By Shurna Decou
Treating anxiety-prone children can be a thorny issue for family dentists. Even after a dentist’s best efforts, some children are still challenging to treat.
With this in mind, a few dentists shared some of their creative methods to win over their most challenging young patients.
Magic meatballs and other tricksDr. Todd Cooper, a general dentist at Tidewater Dental in Lexington Park, Maryland walks into the treatment room and says, “I am Dr. Awesome, but you can call me Dr. Todd.”

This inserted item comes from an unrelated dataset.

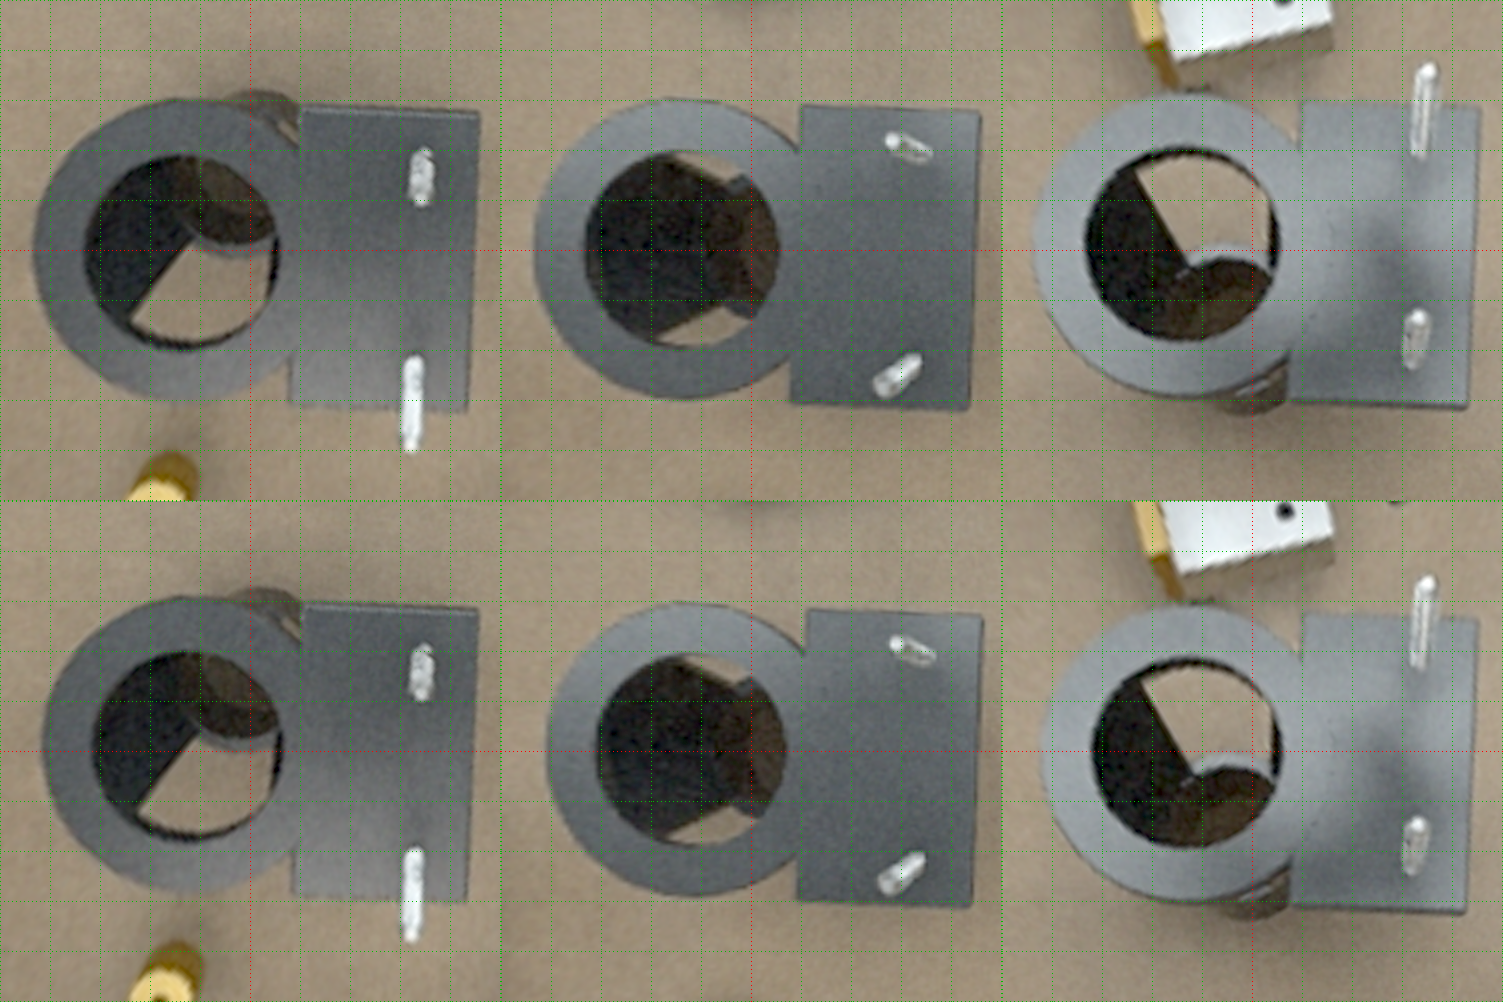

Magic meatballs is his go-to magic trick. From an array of red sponges, he asks the child to pick one. Both the child and Dr. Cooper select a sponge, and places it in their respective hands. They both close their fingers over the sponges into a fist. A moment later, Dr. Cooper’s sponge has disappeared and reappeared in the child’s hand.
“When they open their hand, they have two sponge balls, and they are amazed,” Dr. Cooper. “They were nervous, but now they are thinking something completely different and their expectations have changed.”
On any given day, Dr. Cooper could be juggling racquet balls, doing card tricks, as well as using marionettes and puppets, while maintaining a tight schedule.
Deep breathing exercises are another effective means to calm fear and nervousness. Asking the anxious child to blow bubbles through a wand is a great way to incorporate the deep breathing which mimics the deep inhalation and slow exhalation techniques and also distracts the stressed out child. An alternative is asking the child to blow up a small balloon.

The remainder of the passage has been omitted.